Marburg virus disease (MVD), formerly known as Marburg hemorrhagic fever, has been detected in two cases in Ghana. BBC reported that the country’s health service announced that the two patients tested positive for the highly infectious disease similar to Ebola earlier this month and later died.
Ghana has officially confirmed two cases of the Marburg virus, a highly infectious disease similar to Ebola, its health service said on Sunday, after two people who later died tested positive for the virus earlier this month.
The World Health Organization (WHO) added that tests conducted in Ghana came back positive on July 10 and were verified by a laboratory in Senegal. Currently, there are no existing treatments for the Marburg virus, but drinking plenty of water and treating specific symptoms could increase a patient’s survival.

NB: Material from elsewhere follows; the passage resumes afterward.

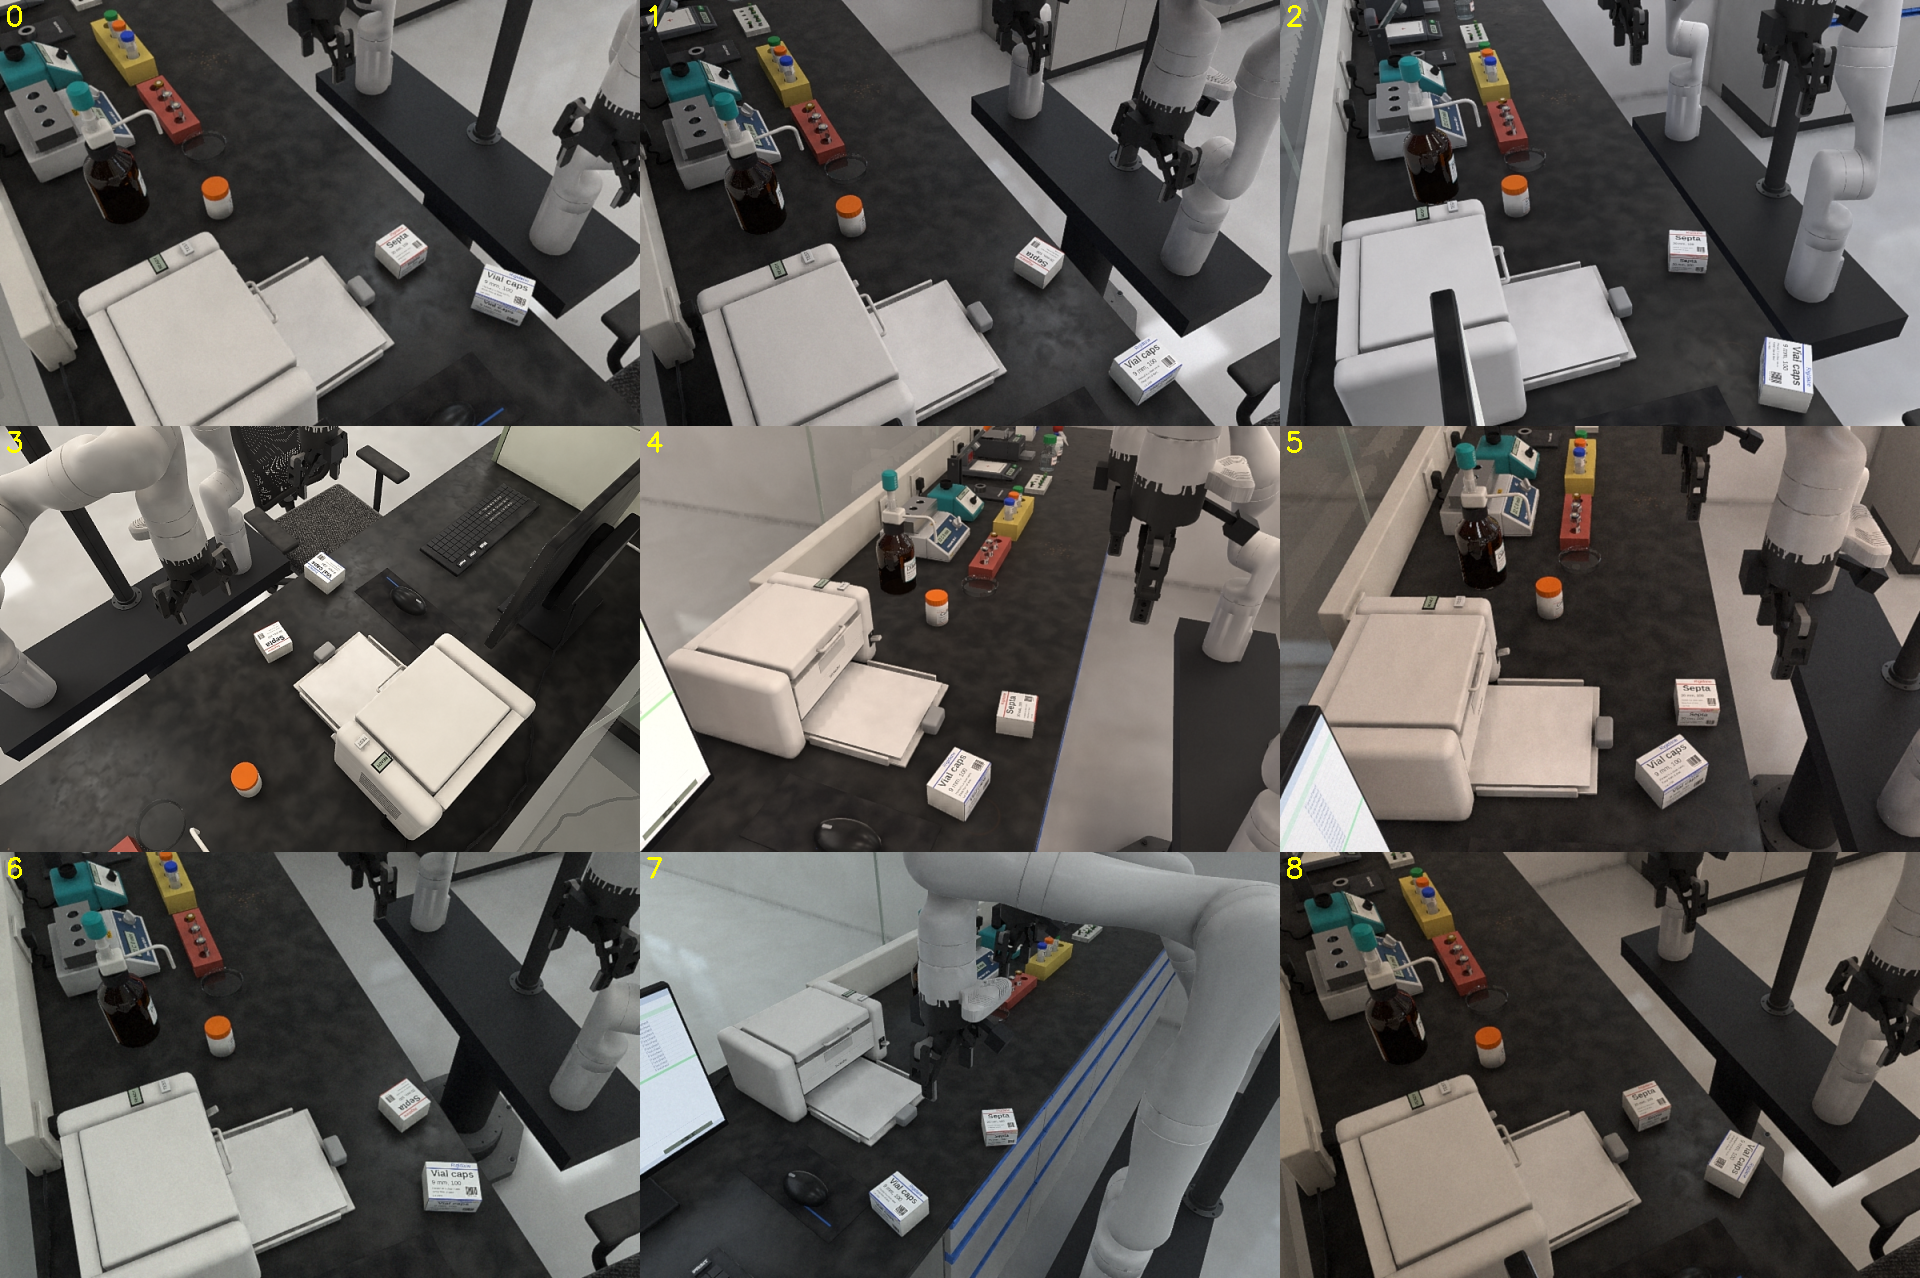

The two patients in the southern Ashanti region both had symptoms including diarrhea, fever, nausea, and vomiting, before dying in hospital, the statement said.
If the cases are confirmed, this would be only the second outbreak of Marburg in West Africa. The first ever case of the virus was detected last year in Guinea, with no further cases identified.” Preparations for a possible outbreak response are being set up swiftly as further investigations are underway,” the WHO said.
There have been a dozen major Marburg outbreaks since 1967, mostly in southern and eastern Africa. Fatality rates have varied from 24% to 88% in past outbreaks depending on the virus strain and case management, according to the WHO.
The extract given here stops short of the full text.